In Unity, everything is pretty much a game object. Rather it’s a cube, a light, a C# script.
As an example, if I put a cube and in my Unity scene, then applied a material to it and then attached a C# script that would rotate the cube, I could then save that back down into my games “content” section and it automatically becomes a “prefab” where I can drag that prefab back into my scene and it will have all the properties ect already set. I could then just reuse that exact same thing over and over.
The script itself knows how to get the game object it’s attached to, grab the transform, and it’s the transform that the script is actually rotating. So, basically, this rotate script can be applied to ANY game object that has a transform rather it’s a cube, a light, a detailed out mesh etc…
Thanks for the heads up, What’s called a Level in Unreal is called a Scene in Unity. I’m trying to be sure that I’m using the proper terms.

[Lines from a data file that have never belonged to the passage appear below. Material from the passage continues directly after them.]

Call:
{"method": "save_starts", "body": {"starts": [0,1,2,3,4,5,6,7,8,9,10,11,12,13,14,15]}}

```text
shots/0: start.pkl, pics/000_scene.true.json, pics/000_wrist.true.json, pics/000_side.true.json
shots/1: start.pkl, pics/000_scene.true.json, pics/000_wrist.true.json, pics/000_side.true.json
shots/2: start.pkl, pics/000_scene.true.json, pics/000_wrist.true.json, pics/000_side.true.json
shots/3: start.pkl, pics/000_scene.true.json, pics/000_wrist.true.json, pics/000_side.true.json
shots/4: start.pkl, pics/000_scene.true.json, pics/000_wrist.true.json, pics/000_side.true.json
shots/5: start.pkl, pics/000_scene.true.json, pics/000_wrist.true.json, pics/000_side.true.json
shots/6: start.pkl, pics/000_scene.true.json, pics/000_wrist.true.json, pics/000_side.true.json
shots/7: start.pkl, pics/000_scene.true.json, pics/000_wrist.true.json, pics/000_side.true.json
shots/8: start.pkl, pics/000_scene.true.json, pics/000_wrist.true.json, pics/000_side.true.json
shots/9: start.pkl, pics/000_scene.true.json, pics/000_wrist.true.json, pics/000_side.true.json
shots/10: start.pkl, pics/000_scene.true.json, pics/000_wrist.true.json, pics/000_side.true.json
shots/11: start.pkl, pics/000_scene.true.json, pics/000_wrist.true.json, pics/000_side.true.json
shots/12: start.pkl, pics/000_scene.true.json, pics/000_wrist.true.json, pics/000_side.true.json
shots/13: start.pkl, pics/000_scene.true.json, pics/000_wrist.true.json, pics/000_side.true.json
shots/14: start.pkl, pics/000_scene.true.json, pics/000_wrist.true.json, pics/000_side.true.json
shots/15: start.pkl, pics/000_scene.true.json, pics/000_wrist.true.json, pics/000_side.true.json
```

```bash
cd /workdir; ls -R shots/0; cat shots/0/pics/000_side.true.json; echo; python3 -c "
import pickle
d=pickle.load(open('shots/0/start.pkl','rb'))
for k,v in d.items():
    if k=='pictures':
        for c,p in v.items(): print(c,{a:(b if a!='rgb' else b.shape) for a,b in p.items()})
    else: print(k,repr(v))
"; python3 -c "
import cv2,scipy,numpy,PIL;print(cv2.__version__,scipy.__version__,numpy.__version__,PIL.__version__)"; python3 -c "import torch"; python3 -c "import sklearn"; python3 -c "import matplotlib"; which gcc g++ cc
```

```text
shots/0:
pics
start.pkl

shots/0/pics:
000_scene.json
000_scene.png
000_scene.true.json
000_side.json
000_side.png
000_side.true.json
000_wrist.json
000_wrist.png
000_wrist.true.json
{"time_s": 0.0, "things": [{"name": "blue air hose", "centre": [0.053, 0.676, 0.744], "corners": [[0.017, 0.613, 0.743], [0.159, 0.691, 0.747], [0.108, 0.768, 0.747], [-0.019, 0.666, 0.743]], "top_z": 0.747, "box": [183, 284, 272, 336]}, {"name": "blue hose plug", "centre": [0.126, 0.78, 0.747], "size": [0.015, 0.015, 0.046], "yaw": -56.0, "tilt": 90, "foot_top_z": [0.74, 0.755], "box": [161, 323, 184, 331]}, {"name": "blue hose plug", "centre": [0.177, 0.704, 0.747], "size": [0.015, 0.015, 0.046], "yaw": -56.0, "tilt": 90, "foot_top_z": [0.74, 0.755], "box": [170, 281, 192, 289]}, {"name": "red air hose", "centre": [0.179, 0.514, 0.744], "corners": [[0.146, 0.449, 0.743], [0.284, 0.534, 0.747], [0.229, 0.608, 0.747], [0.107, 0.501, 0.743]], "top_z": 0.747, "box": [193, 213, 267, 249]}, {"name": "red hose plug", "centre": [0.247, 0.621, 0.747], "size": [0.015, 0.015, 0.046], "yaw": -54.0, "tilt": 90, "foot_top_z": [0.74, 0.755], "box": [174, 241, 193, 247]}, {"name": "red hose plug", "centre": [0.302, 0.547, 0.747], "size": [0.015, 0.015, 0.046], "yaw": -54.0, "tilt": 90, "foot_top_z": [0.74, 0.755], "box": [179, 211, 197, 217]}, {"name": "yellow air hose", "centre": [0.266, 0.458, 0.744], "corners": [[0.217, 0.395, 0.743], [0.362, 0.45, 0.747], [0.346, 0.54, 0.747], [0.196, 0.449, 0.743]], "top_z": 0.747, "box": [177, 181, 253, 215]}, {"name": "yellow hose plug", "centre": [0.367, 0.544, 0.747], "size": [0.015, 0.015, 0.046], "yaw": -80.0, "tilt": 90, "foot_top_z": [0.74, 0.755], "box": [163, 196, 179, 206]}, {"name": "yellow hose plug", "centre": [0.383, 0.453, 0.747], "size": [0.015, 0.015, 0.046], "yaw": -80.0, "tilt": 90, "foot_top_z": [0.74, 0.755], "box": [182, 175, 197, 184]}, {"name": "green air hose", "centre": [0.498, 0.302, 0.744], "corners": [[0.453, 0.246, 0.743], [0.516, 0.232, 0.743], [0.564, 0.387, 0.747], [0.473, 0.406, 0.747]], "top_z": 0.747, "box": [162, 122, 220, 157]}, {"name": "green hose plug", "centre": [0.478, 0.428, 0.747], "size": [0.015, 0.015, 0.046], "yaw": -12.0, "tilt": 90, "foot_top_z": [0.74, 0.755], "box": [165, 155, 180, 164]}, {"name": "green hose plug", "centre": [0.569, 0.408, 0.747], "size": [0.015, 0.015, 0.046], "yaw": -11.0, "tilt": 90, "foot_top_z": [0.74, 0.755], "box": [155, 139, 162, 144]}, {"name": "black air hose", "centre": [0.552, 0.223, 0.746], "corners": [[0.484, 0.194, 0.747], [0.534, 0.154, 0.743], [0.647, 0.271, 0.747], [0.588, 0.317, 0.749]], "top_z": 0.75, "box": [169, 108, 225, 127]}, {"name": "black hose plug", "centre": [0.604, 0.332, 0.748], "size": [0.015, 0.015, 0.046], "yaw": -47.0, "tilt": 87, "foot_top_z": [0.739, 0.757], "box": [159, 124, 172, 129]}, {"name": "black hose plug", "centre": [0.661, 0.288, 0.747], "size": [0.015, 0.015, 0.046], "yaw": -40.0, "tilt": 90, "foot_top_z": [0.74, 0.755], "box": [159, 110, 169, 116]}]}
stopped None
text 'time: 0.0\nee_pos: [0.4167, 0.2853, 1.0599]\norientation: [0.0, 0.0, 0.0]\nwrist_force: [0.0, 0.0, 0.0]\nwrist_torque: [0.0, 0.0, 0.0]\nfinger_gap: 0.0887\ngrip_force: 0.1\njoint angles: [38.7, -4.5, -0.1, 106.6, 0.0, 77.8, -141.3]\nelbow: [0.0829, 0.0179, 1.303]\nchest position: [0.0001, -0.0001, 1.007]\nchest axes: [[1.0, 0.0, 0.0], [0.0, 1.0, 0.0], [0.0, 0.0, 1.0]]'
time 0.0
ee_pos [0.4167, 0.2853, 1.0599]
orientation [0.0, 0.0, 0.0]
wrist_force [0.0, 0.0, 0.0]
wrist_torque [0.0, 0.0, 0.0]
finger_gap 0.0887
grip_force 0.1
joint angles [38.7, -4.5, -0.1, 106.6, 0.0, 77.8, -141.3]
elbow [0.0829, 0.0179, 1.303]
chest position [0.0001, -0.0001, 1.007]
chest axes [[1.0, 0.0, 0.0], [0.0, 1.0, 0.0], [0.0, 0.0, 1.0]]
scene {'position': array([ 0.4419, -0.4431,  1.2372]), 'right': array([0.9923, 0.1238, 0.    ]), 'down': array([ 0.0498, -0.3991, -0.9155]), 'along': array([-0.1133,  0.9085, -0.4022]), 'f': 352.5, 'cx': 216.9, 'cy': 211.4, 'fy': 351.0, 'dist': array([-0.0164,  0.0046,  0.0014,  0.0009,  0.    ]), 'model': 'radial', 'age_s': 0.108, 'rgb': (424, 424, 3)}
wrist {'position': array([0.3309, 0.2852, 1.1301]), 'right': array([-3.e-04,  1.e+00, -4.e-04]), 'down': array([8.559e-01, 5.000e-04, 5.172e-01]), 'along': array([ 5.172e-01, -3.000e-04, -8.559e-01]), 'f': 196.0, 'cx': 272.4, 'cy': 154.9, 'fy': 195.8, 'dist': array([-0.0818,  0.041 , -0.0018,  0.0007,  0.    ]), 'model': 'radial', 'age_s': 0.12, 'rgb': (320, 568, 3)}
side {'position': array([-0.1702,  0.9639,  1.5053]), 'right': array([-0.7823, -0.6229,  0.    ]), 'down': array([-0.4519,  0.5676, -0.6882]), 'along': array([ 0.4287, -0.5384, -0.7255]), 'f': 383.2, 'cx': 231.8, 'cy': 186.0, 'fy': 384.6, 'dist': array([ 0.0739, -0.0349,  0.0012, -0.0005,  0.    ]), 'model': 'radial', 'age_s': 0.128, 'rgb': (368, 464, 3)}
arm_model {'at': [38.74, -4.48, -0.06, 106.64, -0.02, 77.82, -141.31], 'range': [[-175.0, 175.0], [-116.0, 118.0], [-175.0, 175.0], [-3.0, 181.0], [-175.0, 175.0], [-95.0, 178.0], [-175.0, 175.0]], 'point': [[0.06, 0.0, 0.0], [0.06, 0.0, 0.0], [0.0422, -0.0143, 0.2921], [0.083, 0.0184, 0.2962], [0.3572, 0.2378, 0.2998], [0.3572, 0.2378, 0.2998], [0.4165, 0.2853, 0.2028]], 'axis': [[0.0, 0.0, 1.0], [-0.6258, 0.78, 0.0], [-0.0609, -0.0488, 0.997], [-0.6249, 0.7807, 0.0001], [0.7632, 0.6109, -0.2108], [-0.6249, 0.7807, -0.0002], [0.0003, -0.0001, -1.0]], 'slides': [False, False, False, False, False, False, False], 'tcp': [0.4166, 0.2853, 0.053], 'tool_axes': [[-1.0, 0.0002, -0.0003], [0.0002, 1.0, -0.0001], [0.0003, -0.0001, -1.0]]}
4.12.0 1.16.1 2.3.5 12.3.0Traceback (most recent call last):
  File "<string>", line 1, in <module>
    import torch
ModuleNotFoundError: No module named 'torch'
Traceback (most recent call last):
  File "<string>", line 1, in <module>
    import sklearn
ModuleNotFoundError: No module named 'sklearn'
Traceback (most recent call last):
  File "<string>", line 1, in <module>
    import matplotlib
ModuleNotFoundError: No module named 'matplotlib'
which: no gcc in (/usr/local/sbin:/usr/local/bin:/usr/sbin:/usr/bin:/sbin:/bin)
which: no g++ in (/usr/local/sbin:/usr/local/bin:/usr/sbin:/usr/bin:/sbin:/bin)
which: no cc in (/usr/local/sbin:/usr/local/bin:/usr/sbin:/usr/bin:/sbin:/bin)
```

Sure, I do understand the distinction there. The truck mesh is just something that sits there until you add functionality to it using a BP. Same concept in Unity, have to attach a script to it to make it do something. I think my comment got a little murky and probably wasn’t clear.
And that’s what I’m trying to figure out. How do I reuse a blueprint. Lets say that I want to create a BP that can work with my material to expose the two color values. That I can then attach to either a car mesh or a truck mesh and modify the material. Is there a way to “drag and drop” a BP onto a vehicle in the level?
I hope this makes since. If not, I can go into a lot more detail about how the base material and the instance material work. And then how the truck BP was using that material in the construction script of the truck bp.